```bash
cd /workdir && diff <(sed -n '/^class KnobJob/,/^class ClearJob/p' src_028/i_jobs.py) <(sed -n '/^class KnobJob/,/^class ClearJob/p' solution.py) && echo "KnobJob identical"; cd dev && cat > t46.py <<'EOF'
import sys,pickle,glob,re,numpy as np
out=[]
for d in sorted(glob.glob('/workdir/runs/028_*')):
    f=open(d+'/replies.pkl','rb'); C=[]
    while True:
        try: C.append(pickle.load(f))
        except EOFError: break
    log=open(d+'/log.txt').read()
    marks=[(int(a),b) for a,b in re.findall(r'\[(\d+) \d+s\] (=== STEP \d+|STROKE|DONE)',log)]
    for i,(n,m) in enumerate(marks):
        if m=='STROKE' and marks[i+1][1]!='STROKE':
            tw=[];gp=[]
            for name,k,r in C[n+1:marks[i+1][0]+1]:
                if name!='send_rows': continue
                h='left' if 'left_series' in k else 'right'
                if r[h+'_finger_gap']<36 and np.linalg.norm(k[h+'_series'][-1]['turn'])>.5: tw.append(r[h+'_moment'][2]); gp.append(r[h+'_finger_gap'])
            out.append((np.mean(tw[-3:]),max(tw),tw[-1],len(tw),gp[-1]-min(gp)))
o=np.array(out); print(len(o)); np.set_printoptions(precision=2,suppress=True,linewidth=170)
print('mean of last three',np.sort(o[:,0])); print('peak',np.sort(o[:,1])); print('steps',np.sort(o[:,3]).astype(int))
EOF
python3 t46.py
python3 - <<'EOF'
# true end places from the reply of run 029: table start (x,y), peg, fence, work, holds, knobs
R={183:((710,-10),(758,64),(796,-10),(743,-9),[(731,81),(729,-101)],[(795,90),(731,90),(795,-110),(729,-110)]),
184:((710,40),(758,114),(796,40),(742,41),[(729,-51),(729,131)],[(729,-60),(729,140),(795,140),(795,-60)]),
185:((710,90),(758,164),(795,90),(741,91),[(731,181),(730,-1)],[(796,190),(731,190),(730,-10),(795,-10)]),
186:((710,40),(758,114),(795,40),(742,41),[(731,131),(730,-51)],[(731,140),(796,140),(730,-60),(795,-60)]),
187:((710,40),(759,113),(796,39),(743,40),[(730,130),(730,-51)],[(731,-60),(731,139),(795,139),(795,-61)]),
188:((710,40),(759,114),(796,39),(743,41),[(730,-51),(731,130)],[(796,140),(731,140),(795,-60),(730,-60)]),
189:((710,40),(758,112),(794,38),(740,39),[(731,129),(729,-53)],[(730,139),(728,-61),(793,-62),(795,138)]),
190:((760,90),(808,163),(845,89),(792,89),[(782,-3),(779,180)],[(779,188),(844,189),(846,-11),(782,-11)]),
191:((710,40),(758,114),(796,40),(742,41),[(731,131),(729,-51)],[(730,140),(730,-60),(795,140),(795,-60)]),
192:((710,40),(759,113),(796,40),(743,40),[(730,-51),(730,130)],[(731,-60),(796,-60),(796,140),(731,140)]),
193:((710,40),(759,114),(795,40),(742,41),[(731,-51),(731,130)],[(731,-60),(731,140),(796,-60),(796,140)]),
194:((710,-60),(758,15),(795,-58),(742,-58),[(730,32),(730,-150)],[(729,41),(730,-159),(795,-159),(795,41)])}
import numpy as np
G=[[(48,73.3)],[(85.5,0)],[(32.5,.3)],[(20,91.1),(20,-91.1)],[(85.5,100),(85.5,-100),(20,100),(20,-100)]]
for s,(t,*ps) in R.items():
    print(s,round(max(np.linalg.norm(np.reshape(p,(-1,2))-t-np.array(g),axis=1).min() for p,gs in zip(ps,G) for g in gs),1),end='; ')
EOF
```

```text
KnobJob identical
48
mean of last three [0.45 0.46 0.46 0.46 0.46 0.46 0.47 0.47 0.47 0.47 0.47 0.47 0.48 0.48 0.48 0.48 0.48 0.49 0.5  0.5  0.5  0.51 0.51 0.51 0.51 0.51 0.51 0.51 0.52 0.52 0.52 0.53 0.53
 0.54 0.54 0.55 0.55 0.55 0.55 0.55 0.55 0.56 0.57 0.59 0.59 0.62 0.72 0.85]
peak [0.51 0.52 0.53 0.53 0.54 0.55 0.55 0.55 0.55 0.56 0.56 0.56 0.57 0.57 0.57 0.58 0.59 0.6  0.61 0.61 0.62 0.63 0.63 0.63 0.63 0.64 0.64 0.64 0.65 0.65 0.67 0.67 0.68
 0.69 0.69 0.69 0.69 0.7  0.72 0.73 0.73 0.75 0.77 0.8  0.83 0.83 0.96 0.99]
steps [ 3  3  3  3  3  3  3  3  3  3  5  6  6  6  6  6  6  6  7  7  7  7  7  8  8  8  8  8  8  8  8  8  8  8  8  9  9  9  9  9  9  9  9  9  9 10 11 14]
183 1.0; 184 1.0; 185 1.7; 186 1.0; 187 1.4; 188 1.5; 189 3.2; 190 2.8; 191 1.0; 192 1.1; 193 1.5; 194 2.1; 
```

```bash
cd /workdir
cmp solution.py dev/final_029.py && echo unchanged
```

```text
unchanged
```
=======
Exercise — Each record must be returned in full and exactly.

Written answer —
```bash
cd /workdir && diff <(sed -n '/^class KnobJob/,/^class ClearJob/p' src_028/i_jobs.py) <(sed -n '/^class KnobJob/,/^class ClearJob/p' solution.py) && echo "KnobJob identical"; cd dev && cat > t46.py <<'EOF'
import sys,pickle,glob,re,numpy as np
out=[]
for d in sorted(glob.glob('/workdir/runs/028_*')):
    f=open(d+'/replies.pkl','rb'); C=[]
    while True:
        try: C.append(pickle.load(f))
        except EOFError: break
    log=open(d+'/log.txt').read()
    marks=[(int(a),b) for a,b in re.findall(r'\[(\d+) \d+s\] (=== STEP \d+|STROKE|DONE)',log)]
    for i,(n,m) in enumerate(marks):
        if m=='STROKE' and marks[i+1][1]!='STROKE':
            tw=[];gp=[]
            for name,k,r in C[n+1:marks[i+1][0]+1]:
                if name!='send_rows': continue
                h='left' if 'left_series' in k else 'right'
                if r[h+'_finger_gap']<36 and np.linalg.norm(k[h+'_series'][-1]['turn'])>.5: tw.append(r[h+'_moment'][2]); gp.append(r[h+'_finger_gap'])
            out.append((np.mean(tw[-3:]),max(tw),tw[-1],len(tw),gp[-1]-min(gp)))
o=np.array(out); print(len(o)); np.set_printoptions(precision=2,suppress=True,linewidth=170)
print('mean of last three',np.sort(o[:,0])); print('peak',np.sort(o[:,1])); print('steps',np.sort(o[:,3]).astype(int))
EOF
python3 t46.py
python3 - <<'EOF'
# true end places from the reply of run 029: table start (x,y), peg, fence, work, holds, knobs
R={183:((710,-10),(758,64),(796,-10),(743,-9),[(731,81),(729,-101)],[(795,90),(731,90),(795,-110),(729,-110)]),
184:((710,40),(758,114),(796,40),(742,41),[(729,-51),(729,131)],[(729,-60),(729,140),(795,140),(795,-60)]),
185:((710,90),(758,164),(795,90),(741,91),[(731,181),(730,-1)],[(796,190),(731,190),(730,-10),(795,-10)]),
186:((710,40),(758,114),(795,40),(742,41),[(731,131),(730,-51)],[(731,140),(796,140),(730,-60),(795,-60)]),
187:((710,40),(759,113),(796,39),(743,40),[(730,130),(730,-51)],[(731,-60),(731,139),(795,139),(795,-61)]),
188:((710,40),(759,114),(796,39),(743,41),[(730,-51),(731,130)],[(796,140),(731,140),(795,-60),(730,-60)]),
189:((710,40),(758,112),(794,38),(740,39),[(731,129),(729,-53)],[(730,139),(728,-61),(793,-62),(795,138)]),
190:((760,90),(808,163),(845,89),(792,89),[(782,-3),(779,180)],[(779,188),(844,189),(846,-11),(782,-11)]),
191:((710,40),(758,114),(796,40),(742,41),[(731,131),(729,-51)],[(730,140),(730,-60),(795,140),(795,-60)]),
192:((710,40),(759,113),(796,40),(743,40),[(730,-51),(730,130)],[(731,-60),(796,-60),(796,140),(731,140)]),
193:((710,40),(759,114),(795,40),(742,41),[(731,-51),(731,130)],[(731,-60),(731,140),(796,-60),(796,140)]),
194:((710,-60),(758,15),(795,-58),(742,-58),[(730,32),(730,-150)],[(729,41),(730,-159),(795,-159),(795,41)])}
import numpy as np
G=[[(48,73.3)],[(85.5,0)],[(32.5,.3)],[(20,91.1),(20,-91.1)],[(85.5,100),(85.5,-100),(20,100),(20,-100)]]
for s,(t,*ps) in R.items():
    print(s,round(max(np.linalg.norm(np.reshape(p,(-1,2))-t-np.array(g),axis=1).min() for p,gs in zip(ps,G) for g in gs),1),end='; ')
EOF
```

```text
KnobJob identical
48
mean of last three [0.45 0.46 0.46 0.46 0.46 0.46 0.47 0.47 0.47 0.47 0.47 0.47 0.48 0.48 0.48 0.48 0.48 0.49 0.5  0.5  0.5  0.51 0.51 0.51 0.51 0.51 0.51 0.51 0.52 0.52 0.52 0.53 0.53
 0.54 0.54 0.55 0.55 0.55 0.55 0.55 0.55 0.56 0.57 0.59 0.59 0.62 0.72 0.85]
peak [0.51 0.52 0.53 0.53 0.54 0.55 0.55 0.55 0.55 0.56 0.56 0.56 0.57 0.57 0.57 0.58 0.59 0.6  0.61 0.61 0.62 0.63 0.63 0.63 0.63 0.64 0.64 0.64 0.65 0.65 0.67 0.67 0.68
 0.69 0.69 0.69 0.69 0.7  0.72 0.73 0.73 0.75 0.77 0.8  0.83 0.83 0.96 0.99]
steps [ 3  3  3  3  3  3  3  3  3  3  5  6  6  6  6  6  6  6  7  7  7  7  7  8  8  8  8  8  8  8  8  8  8  8  8  9  9  9  9  9  9  9  9  9  9 10 11 14]
183 1.0; 184 1.0; 185 1.7; 186 1.0; 187 1.4; 188 1.5; 189 3.2; 190 2.8; 191 1.0; 192 1.1; 193 1.5; 194 2.1; 
```

```bash
cd /workdir
cmp solution.py dev/final_029.py && echo unchanged
```

```text
unchanged
```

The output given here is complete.